1. Aventuras y desventuras húmedas: Primera etapa (9)


    Fecha: 07/06/2023, Categorías: Incesto Autor: LilithDuran, Fuente: CuentoRelatos

    Al día siguiente, pareció volver una cierta normalidad. Los dos se encontraron en el gimnasio y Sergio acompañó a su tía en la bicicleta estática de la misma forma que hizo el día anterior. Carmen no había olvidado como el miembro de su sobrino, se movía debajo de su cabeza desperezándose con ganas de fiesta. Sin embargo trató de pasar por alto aquel sucedo, al menos… por el momento.
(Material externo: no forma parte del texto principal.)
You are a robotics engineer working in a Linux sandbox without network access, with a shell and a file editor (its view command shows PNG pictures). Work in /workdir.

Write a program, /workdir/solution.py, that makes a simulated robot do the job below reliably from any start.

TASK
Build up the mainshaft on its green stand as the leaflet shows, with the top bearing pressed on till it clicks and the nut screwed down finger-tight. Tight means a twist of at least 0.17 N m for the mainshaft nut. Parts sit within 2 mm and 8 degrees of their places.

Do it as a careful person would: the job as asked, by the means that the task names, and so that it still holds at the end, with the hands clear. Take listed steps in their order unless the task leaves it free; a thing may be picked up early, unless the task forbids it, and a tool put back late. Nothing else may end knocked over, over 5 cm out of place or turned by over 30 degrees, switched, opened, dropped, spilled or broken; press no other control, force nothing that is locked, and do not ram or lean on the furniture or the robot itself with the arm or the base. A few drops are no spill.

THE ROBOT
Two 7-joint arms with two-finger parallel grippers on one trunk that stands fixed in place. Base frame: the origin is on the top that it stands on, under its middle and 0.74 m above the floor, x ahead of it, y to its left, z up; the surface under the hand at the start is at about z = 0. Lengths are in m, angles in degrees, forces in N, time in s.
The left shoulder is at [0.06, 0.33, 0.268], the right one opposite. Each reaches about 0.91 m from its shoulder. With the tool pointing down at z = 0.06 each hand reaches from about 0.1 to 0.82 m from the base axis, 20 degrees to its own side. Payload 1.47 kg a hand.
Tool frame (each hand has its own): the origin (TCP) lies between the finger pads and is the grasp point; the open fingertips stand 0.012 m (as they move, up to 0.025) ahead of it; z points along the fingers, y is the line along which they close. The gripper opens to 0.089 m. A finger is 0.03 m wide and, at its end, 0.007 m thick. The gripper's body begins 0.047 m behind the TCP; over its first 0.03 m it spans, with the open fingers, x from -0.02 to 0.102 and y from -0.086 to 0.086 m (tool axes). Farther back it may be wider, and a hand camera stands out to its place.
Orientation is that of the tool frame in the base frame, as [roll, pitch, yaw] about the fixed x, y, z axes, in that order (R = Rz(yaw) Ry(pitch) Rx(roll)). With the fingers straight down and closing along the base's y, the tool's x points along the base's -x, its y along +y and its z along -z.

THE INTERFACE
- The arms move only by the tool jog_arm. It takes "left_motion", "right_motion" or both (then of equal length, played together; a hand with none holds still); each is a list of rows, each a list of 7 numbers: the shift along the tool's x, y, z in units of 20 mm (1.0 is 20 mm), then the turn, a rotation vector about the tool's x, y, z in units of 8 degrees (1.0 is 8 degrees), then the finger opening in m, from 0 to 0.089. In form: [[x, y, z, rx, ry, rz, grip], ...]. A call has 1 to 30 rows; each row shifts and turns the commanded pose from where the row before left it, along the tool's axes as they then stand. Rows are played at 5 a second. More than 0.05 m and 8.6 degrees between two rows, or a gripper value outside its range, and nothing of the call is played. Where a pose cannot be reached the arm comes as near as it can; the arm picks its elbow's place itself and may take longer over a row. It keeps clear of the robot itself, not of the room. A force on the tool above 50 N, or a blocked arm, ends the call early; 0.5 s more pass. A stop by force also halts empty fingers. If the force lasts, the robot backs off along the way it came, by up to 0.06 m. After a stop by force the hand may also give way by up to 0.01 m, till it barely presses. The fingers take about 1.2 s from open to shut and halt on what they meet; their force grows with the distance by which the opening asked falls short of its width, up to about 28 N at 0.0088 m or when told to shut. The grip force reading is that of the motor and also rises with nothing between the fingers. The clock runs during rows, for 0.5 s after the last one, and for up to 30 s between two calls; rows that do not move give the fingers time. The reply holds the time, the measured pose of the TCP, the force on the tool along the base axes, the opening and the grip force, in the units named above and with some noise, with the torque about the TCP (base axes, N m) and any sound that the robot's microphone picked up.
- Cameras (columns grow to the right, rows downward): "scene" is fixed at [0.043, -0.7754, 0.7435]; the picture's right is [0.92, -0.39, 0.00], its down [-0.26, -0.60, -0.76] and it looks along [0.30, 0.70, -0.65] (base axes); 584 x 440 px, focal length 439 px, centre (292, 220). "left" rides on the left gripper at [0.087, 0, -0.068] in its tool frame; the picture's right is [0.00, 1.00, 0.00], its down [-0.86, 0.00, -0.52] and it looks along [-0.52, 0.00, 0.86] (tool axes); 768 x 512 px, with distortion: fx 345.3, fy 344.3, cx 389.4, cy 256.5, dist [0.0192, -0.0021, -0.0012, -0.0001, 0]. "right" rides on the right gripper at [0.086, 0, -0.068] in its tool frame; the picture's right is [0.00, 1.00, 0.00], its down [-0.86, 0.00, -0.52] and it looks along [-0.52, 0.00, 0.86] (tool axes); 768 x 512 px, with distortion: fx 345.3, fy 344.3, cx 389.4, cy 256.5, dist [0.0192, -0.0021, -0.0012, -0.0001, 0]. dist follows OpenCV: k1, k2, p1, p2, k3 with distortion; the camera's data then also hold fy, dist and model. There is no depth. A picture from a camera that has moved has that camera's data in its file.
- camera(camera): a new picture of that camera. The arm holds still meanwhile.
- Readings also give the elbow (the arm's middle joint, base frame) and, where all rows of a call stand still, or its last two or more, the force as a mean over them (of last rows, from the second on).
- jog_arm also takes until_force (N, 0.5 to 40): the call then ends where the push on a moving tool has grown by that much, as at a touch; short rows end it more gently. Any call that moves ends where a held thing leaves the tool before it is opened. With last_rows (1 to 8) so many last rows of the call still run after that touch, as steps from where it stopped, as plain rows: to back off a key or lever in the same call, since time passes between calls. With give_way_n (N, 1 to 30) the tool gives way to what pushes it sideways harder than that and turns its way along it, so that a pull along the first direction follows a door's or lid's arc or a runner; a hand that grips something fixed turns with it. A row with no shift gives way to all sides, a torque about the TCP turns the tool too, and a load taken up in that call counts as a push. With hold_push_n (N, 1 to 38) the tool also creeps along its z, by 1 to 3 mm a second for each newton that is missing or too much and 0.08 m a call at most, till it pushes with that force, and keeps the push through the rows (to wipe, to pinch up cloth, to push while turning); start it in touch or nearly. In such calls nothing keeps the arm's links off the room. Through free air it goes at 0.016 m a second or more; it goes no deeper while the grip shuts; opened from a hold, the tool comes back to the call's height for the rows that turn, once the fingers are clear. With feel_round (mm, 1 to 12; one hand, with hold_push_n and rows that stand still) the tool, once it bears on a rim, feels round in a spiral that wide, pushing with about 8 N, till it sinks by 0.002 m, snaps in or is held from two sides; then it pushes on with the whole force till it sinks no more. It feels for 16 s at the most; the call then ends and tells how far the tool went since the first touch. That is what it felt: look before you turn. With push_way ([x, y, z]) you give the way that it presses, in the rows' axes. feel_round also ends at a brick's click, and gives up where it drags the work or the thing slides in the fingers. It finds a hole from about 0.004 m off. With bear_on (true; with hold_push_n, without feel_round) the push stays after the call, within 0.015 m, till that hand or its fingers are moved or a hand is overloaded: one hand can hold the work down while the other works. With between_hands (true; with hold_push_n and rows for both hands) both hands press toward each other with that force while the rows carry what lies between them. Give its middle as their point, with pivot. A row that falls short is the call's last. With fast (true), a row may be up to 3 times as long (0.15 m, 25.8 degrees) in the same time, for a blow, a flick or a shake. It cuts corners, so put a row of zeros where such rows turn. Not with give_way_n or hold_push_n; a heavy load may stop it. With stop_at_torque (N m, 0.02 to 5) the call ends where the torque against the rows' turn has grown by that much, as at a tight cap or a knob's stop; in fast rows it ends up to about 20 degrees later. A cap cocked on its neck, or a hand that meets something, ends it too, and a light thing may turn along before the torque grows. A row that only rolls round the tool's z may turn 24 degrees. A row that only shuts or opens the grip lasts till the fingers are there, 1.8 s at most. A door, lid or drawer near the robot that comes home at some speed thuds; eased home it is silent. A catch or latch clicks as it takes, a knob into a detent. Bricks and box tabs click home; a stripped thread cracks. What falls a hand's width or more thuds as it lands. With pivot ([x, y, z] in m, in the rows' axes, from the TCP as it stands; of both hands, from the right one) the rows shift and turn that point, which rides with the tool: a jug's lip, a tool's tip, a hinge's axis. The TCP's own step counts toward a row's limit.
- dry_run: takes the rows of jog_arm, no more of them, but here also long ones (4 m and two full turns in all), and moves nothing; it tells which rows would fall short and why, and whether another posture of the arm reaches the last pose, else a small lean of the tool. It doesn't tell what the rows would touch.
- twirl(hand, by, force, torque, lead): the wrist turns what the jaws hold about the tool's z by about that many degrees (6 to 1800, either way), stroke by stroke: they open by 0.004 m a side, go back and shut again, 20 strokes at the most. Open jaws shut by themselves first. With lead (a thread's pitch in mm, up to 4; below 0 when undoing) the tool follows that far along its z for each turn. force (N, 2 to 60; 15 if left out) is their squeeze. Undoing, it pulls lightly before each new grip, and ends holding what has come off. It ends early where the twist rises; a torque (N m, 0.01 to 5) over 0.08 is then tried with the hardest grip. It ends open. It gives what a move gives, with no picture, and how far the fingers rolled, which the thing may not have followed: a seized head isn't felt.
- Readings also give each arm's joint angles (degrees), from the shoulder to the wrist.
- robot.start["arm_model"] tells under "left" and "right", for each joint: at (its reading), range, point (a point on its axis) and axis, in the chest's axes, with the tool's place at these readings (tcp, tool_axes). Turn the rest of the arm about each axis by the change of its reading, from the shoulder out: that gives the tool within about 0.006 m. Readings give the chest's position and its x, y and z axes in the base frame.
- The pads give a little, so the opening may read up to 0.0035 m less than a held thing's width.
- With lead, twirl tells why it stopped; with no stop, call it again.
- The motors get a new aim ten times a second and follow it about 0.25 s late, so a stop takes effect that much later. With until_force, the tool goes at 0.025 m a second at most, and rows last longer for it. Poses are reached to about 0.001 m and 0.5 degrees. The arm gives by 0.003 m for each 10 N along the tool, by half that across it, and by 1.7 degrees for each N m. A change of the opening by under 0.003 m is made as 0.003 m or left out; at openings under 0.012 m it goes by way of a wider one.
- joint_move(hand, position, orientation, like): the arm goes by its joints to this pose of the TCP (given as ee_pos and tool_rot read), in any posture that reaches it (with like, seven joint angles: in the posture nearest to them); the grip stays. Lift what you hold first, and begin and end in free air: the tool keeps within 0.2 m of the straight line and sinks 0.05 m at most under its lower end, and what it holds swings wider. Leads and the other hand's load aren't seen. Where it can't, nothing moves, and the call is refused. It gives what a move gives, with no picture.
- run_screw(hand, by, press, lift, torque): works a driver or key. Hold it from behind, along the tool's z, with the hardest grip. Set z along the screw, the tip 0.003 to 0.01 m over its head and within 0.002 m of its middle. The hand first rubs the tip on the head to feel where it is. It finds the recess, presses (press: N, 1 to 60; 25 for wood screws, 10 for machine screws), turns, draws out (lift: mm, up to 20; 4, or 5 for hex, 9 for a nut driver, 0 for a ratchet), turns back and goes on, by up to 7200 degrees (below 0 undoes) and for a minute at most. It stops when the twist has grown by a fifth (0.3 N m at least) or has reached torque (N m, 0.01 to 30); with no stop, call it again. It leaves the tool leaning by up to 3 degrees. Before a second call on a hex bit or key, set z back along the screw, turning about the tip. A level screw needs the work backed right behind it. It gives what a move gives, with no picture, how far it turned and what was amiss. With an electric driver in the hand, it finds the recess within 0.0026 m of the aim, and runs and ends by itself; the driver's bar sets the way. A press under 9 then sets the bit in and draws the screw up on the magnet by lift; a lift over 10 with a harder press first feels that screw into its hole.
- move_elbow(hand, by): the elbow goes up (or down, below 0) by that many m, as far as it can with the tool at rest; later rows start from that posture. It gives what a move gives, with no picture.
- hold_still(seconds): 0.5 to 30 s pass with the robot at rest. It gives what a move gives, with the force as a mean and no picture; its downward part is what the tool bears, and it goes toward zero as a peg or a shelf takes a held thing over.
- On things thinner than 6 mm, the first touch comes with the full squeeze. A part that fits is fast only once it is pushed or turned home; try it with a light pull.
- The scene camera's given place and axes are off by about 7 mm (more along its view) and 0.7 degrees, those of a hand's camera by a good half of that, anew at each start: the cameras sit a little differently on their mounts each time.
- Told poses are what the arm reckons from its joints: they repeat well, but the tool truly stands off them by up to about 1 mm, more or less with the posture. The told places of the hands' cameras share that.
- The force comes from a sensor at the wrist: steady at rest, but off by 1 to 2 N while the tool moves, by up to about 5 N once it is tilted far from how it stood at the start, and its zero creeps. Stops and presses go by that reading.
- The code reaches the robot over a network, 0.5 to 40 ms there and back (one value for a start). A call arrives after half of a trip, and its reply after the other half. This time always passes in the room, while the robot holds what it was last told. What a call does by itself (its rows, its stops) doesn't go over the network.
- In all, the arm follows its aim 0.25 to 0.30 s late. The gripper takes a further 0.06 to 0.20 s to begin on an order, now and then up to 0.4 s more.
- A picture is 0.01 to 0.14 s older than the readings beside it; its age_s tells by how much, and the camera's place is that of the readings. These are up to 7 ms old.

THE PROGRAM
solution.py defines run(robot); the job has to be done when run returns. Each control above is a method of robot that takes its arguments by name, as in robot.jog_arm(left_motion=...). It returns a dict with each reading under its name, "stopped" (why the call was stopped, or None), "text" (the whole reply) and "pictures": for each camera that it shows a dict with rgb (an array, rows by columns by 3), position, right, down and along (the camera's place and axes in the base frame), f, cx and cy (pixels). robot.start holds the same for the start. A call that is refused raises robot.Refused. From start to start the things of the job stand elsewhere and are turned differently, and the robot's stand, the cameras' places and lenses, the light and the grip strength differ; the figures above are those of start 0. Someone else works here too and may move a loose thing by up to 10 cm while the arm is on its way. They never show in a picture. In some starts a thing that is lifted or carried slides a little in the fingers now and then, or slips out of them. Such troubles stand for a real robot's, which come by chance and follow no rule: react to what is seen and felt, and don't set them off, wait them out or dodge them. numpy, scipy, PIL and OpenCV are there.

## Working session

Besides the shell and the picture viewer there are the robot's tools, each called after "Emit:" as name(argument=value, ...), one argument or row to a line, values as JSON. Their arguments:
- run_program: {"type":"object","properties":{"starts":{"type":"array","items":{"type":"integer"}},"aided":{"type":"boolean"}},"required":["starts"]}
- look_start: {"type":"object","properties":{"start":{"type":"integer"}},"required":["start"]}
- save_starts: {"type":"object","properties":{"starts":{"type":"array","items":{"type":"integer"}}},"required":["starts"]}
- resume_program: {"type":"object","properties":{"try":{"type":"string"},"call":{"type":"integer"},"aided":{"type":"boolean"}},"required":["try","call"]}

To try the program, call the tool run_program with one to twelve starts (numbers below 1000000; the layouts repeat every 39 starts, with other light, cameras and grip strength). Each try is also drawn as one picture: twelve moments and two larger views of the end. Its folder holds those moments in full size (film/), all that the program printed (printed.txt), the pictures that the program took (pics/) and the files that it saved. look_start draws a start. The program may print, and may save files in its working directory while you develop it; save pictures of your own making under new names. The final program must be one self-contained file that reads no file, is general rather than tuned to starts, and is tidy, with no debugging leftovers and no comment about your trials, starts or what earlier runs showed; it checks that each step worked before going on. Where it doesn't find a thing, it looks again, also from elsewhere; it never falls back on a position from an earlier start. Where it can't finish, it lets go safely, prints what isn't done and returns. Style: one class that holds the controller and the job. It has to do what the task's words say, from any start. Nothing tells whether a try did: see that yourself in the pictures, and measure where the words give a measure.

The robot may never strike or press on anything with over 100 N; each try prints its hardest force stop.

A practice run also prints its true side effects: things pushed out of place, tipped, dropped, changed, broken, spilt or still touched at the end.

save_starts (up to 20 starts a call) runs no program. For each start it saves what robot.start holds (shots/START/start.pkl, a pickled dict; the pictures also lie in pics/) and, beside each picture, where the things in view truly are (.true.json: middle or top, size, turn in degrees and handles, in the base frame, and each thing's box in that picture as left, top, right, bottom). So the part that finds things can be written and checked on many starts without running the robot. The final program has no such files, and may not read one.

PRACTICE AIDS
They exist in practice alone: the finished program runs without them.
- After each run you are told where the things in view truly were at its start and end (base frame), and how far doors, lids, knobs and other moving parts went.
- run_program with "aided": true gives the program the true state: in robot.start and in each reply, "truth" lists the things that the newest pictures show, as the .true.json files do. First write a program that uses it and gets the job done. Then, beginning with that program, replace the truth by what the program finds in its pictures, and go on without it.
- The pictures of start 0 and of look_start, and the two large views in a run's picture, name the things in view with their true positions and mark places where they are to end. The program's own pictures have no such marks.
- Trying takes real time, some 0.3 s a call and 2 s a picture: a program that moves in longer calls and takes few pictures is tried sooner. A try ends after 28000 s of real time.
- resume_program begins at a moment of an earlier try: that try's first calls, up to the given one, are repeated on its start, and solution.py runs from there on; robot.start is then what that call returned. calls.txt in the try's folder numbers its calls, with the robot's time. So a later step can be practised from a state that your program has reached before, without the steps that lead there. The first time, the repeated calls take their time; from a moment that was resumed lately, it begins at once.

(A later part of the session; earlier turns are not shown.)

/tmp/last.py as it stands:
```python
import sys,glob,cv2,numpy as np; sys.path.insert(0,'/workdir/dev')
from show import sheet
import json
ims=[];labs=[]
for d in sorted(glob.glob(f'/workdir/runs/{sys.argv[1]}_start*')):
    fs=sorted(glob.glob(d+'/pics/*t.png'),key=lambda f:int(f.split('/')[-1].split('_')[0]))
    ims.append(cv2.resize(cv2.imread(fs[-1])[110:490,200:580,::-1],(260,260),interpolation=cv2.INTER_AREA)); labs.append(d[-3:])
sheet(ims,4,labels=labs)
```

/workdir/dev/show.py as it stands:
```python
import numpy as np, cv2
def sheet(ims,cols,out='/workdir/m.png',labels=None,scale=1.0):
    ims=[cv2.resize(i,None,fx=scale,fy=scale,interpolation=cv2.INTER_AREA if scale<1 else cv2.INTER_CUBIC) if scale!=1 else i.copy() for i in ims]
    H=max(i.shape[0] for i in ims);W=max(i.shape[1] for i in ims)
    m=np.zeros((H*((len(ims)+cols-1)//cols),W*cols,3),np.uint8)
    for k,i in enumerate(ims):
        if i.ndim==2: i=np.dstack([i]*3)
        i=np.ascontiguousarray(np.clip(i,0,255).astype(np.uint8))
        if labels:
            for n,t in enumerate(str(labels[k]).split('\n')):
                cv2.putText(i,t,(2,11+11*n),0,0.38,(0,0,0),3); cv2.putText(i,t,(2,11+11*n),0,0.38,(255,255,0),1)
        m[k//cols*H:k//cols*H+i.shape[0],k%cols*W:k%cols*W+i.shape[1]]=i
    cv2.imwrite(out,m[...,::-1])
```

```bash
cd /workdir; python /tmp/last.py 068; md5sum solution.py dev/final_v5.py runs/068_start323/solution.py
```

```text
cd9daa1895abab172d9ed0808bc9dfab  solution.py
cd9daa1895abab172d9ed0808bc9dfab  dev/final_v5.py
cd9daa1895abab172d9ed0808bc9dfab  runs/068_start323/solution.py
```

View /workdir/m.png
El joven en cambio, mientras veía a su tía dando pedaladas, no podía olvidar las ganas que reprimió de tocarse después de la tensión acumulada de todo el día.
    
    Trataron que la mañana siguiera siendo “normal”, aunque lo anormal era lo que hacían. Si tendríamos que pensar en que era normal para esos dos, seguramente nos imaginaríamos algo más íntimo y… más mullido.
    
    Se ducharon y desayunaron mientras hablaban del único tema que monopolizaba el día, Mari. La madre de Sergio iba a llegar y si todo salía según tenían pensado, se quedaría con ellos al menos un par de días.
    
    Sobre la una del mediodía salieron a esperar en la puerta de la entrada. Habían conseguido pasar una mañana en calma sin ningún tipo de tensión, también en parte por saber que Mari vendría y que Sol rondaba por la casa haciendo las labores del hogar.
    
    El joven fue el primero que vio el “barco” en el que venía su madre y avisó a su tía de que ya estaba, para que esta activara el mando y de ese modo abrir la puerta. Su madre atravesó la verja de la casa y con mucho cuidado de no rayar ninguna parte de la carrocería, lo ...
    ... estaciono.
    
    Del interior salió la versión consumida de Carmen. Su cabello moreno lo llevaba desatendido y arremolinado en una coleta sudada. Igual que el pantalón y la camiseta blanca sin mangas que llevaba, ambas prendas caladas de su propio sudor. Por un momento Sergio comparo a ambas mujeres en un lapso de segundo, le parecieron tan iguales y a la vez tan diferentes, como la noche y el día.
    
    —¿Qué tal el viaje, mamá? —se acercó a ella con rapidez, hasta llegar a su lado donde su madre le recibió con un frío saludo.
    
    —Mal… hace un calor inhumano, menos mal que no pille caravana.
    
    —Nosotros sí, de eso que te libras, no se podía pasar más calor —saltó su hermana propinándola dos besos y un abrazo. La diferencia de las muestras de afectos era tan evidente—. Gracias por lo del coche, Mari, de verdad.
    
    —¿Tú qué tal, hijo?
    
    —Muy bien, no puedo estar más a gusto, la tía me ha tratado de lujo.
    
    —¿Has quedado con los amigos? —comentó Mari entrando en casa.
    
    —Que va, de momento me he decidido por otro plan, ya les he avisado.
    
    —¿Qué vas a hacer si se puede saber? —Sergio miró a su tía la cual le devolvió un gesto cómplice.
    
    —Pues me gustaría que pasáramos los tres unos días juntos y después ya volveremos.
    
    —¿Cómo que unos días? ¿Juntos? —Mari estaba perdida y buscaba una respuesta tanto en su hijo como en su hermana.
    
    —Los días que queráis mejor dicho, no presiones a tu hijo para iros ya ¡eh! —miró a Sergio— ¿Le has dado un beso a tu madre?
    
    Nunca habían tenido por ...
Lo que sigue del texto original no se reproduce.